La Giornata internazionale della democrazia ci ricorda che la democrazia non può essere data per scontata e deve essere vissuta, coltivata e promossa da tutti. Cosa si può fare per rafforzare la democrazia svizzera?

La minaccia più grande per la democrazia svizzera viene dal basso, ossia dal calo di interesse dei cittadini per le elezioni cantonali e comunali. La partecipazione diminuisce praticamente ovunque. Naturalmente sembra più facile votare su questioni di principio, come fermare l’espansione urbana o frenare l’immigrazione: basta votare sì o no. Ma in ultima analisi sono i livelli inferiori a decidere come il risultato delle votazioni deve essere concretizzato – a casa, a scuola, nei trasporti o sul posto di lavoro. E dalle decisioni dei livelli inferiori si può imparare molto: quali innovazioni hanno avuto successo e perché, quali esperimenti sono falliti e perché? Non ha senso avere una splendida terrazza sul tetto se il resto della casa sta crollando e non ce ne accorgiamo nemmeno.
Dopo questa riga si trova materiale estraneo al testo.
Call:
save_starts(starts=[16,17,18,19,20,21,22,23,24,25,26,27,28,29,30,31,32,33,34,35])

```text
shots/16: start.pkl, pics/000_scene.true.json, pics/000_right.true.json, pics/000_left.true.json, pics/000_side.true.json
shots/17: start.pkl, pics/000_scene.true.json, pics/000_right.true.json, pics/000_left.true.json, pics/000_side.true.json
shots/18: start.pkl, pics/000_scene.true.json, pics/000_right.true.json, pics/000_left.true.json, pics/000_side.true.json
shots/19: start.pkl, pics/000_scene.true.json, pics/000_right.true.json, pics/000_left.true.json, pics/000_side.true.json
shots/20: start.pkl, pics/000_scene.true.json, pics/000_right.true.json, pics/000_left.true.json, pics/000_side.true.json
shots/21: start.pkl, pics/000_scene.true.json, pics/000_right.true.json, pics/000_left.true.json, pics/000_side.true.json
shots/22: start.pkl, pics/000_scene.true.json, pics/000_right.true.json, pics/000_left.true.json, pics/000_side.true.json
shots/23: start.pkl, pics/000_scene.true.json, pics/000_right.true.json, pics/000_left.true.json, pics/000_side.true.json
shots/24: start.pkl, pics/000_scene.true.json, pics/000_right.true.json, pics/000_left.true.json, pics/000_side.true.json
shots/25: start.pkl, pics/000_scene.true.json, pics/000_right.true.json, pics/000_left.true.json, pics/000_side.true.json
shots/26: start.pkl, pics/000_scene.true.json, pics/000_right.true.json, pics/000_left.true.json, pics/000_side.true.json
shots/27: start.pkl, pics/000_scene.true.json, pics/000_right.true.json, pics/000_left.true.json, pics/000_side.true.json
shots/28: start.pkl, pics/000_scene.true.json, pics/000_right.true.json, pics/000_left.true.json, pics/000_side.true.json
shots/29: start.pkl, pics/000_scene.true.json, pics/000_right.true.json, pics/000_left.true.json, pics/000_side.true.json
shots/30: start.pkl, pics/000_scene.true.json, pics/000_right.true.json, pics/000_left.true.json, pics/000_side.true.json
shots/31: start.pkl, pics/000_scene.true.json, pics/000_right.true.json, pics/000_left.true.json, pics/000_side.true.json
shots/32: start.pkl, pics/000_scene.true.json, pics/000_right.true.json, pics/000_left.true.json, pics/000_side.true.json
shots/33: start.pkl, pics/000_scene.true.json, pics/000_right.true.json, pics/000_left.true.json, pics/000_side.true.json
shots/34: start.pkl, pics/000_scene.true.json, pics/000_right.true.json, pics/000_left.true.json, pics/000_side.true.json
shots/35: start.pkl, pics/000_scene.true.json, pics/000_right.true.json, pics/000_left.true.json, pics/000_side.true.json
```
Dovremmo prenderci cura non solo della democrazia ma anche del federalismo. Quali sono, secondo lei, le maggiori sfide per il federalismo svizzero? E quali sono le soluzioni?

Come già detto, il federalismo ha un problema di immagine. Se ne parla solo quando i suoi interventi sono contestati, proprio come con un arbitro. Nel peggiore dei casi, è sinonimo di blocco antidemocratico, come quando l’iniziativa per le multinazionali responsabili è fallita perché non ha ottenuto la maggioranza dei Cantoni, o addirittura di discriminazione, come nel caso del suffragio femminile in Appenzello. In entrambi i casi si è trattato di decisioni perfettamente democratiche quantomeno secondo le regole vigenti all’epoca. Ma il federalismo è molto di più. È diversità, tolleranza, concorrenza, innovazione, identità, solidarietà, integrazione. Servono però persone in grado di promuovere in modo credibile queste e altre caratteristiche positive, dando risalto ai vantaggi del federalismo. Organizzeremo una mostra sul federalismo al Forum politico di Berna (Polit-Forum) nell’estate del 2025 dedicata proprio a questi aspetti. Siamo lieti di ricevere idee e spunti concreti dai Cantoni e dai Comuni, ma ovviamente anche dalla Confederazione e dai cittadini e cittadine, all’insegna del motto democratico: del popolo, dal popolo, per il popolo.


A proposito di Sean Müller

Sean Müller è professore assistente presso l’Istituto di studi politici dell’Università di Losanna. Si occupa di ricerca sul federalismo svizzero e comparato e sulla democrazia diretta.